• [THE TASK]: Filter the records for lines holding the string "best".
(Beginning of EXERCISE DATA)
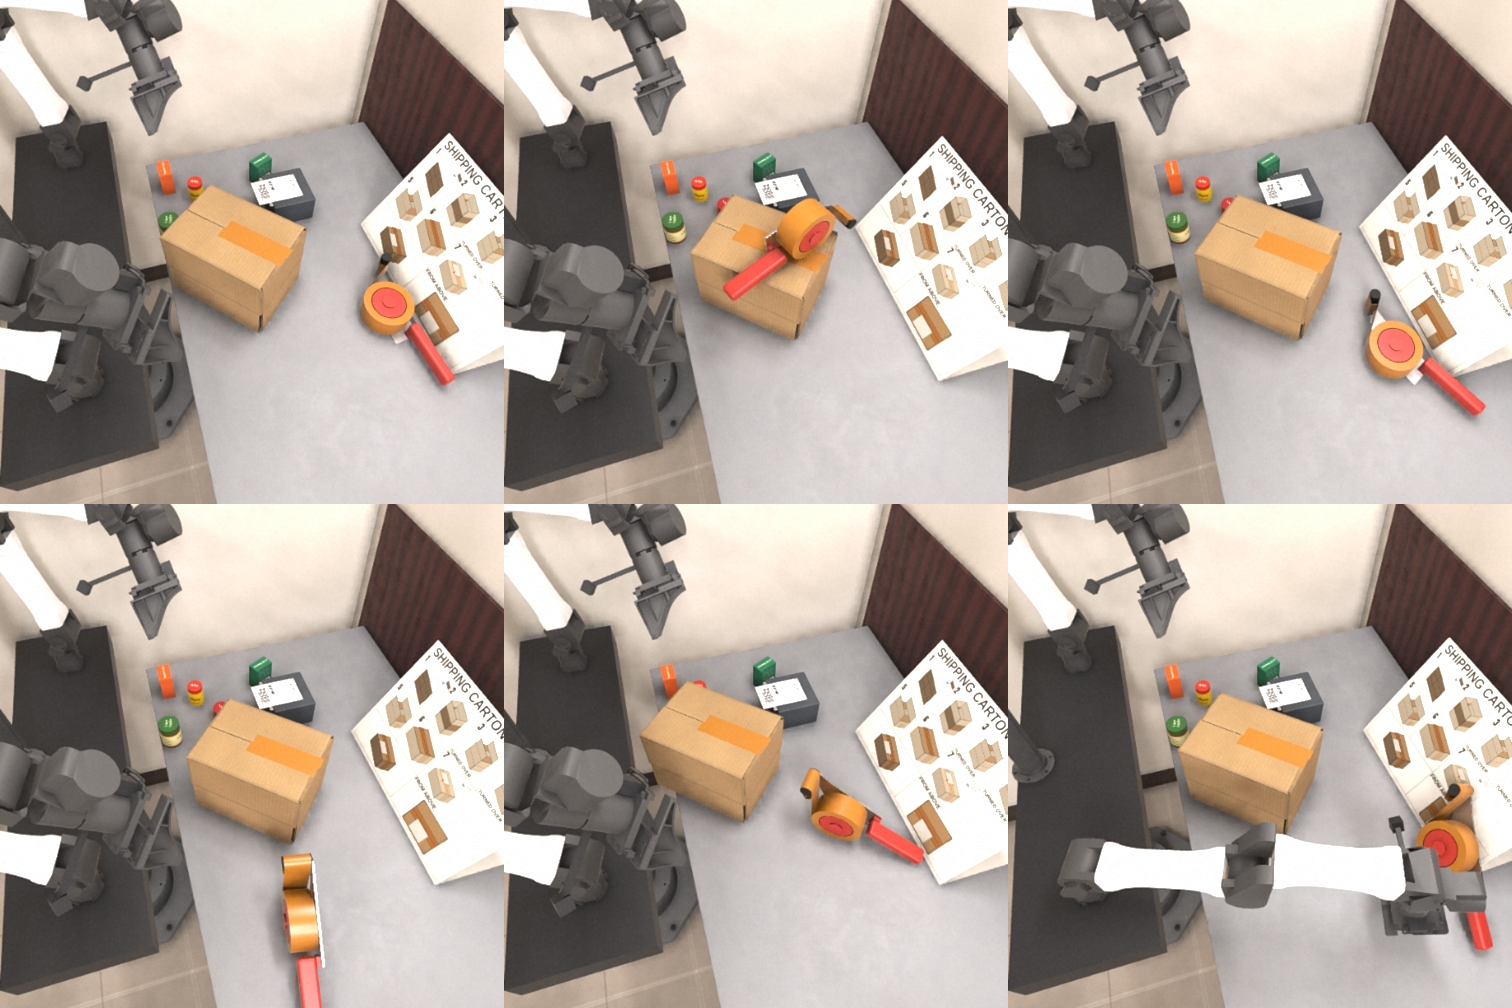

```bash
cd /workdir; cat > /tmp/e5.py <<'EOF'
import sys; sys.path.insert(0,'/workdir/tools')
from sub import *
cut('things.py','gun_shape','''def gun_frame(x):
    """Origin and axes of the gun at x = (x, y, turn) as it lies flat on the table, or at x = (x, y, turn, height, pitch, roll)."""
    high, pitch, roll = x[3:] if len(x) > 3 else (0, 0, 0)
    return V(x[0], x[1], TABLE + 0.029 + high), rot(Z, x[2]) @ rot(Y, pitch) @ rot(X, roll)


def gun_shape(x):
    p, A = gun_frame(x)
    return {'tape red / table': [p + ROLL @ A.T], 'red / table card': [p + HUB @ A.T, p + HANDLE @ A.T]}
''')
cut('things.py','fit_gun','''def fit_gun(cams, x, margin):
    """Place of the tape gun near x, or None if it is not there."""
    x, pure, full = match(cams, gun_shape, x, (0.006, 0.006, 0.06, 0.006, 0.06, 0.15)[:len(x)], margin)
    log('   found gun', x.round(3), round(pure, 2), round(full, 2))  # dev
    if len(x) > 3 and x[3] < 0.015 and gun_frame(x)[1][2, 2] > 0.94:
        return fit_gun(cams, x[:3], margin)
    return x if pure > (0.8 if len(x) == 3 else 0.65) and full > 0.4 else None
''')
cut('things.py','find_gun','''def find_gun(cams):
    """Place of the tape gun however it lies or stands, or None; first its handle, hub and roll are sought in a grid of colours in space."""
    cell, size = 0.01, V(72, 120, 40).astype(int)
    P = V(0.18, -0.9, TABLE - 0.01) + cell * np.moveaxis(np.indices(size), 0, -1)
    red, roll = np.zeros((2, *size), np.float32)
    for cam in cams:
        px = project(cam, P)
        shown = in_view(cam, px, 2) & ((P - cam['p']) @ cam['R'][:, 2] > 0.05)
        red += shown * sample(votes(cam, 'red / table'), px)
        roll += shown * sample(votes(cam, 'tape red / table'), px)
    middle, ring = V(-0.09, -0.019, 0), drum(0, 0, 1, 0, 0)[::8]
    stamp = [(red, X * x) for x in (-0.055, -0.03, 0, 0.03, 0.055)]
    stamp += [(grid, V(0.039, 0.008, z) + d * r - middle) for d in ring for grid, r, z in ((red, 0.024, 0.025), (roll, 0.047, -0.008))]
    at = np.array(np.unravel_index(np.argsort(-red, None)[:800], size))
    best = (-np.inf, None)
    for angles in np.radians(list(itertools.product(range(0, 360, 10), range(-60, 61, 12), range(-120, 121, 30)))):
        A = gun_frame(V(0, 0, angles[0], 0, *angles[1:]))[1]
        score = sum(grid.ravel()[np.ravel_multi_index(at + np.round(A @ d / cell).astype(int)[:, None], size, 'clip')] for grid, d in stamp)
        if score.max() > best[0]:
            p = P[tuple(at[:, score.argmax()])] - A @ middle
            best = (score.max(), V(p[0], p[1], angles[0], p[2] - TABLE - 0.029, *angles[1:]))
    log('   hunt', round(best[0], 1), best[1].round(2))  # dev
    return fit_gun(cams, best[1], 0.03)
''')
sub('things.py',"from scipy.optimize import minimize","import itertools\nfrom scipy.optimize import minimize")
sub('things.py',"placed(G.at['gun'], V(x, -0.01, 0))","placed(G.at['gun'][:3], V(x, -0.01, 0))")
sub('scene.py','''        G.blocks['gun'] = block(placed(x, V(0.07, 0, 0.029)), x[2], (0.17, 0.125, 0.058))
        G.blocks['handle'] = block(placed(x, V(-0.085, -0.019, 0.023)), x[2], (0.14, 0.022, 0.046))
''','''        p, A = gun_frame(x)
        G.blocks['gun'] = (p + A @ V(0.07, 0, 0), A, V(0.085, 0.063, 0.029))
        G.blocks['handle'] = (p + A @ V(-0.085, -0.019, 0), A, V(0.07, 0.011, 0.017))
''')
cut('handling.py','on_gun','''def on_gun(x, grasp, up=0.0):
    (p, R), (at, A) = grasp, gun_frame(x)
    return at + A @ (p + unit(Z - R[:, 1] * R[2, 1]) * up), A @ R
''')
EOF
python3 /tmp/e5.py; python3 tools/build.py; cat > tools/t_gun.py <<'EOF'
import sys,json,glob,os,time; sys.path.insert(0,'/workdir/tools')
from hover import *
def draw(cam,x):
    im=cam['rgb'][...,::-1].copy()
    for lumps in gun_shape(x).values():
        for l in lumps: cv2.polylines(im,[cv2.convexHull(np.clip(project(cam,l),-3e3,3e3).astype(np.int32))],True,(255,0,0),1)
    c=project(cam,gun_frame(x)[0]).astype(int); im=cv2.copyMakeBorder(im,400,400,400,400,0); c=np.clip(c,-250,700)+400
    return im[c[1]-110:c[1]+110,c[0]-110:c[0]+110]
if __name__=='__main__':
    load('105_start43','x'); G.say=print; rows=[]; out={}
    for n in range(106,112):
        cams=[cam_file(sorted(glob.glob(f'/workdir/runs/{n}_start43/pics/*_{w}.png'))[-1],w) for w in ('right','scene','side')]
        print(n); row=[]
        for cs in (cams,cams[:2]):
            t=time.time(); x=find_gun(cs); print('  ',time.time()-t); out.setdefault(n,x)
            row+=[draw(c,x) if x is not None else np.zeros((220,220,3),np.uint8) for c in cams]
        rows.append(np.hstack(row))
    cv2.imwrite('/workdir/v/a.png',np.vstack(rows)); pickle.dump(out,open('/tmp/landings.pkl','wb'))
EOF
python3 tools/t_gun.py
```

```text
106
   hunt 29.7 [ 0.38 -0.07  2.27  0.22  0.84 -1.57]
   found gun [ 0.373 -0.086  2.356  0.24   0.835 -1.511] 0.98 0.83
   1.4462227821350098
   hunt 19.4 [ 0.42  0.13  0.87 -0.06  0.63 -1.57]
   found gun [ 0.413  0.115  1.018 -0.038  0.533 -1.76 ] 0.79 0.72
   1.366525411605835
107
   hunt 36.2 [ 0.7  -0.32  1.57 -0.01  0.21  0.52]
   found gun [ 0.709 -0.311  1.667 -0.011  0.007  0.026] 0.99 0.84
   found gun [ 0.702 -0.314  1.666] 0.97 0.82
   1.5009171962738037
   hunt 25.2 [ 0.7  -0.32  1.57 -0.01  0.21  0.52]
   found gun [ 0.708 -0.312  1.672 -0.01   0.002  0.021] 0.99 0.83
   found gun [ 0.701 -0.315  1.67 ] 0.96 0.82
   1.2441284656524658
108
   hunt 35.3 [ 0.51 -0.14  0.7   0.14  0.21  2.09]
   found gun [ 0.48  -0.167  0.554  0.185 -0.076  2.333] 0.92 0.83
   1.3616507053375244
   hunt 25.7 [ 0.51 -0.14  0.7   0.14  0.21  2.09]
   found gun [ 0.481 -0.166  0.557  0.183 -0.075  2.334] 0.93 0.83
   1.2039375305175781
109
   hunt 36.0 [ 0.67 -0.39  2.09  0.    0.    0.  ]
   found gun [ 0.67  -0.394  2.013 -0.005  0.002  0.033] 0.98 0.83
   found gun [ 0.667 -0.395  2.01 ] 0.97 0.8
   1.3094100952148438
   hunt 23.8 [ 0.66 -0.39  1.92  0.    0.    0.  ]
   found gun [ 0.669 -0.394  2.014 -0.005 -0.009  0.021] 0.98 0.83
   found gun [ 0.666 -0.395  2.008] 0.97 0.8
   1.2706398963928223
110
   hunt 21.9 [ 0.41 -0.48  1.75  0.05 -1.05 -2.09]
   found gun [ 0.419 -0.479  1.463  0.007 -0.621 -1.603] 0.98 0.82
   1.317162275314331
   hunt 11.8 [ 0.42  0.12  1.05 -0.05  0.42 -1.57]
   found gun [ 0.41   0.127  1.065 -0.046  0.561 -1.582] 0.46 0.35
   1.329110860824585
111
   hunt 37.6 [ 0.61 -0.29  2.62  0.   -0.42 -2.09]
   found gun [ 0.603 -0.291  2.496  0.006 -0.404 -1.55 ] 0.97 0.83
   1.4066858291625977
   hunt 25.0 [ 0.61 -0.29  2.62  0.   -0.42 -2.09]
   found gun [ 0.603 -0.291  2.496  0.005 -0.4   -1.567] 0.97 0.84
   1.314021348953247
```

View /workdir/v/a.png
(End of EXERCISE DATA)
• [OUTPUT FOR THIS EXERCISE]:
    best = (-np.inf, None)
        if score.max() > best[0]:
            best = (score.max(), V(p[0], p[1], angles[0], p[2] - TABLE - 0.029, *angles[1:]))
    log('   hunt', round(best[0], 1), best[1].round(2))  # dev
    return fit_gun(cams, best[1], 0.03)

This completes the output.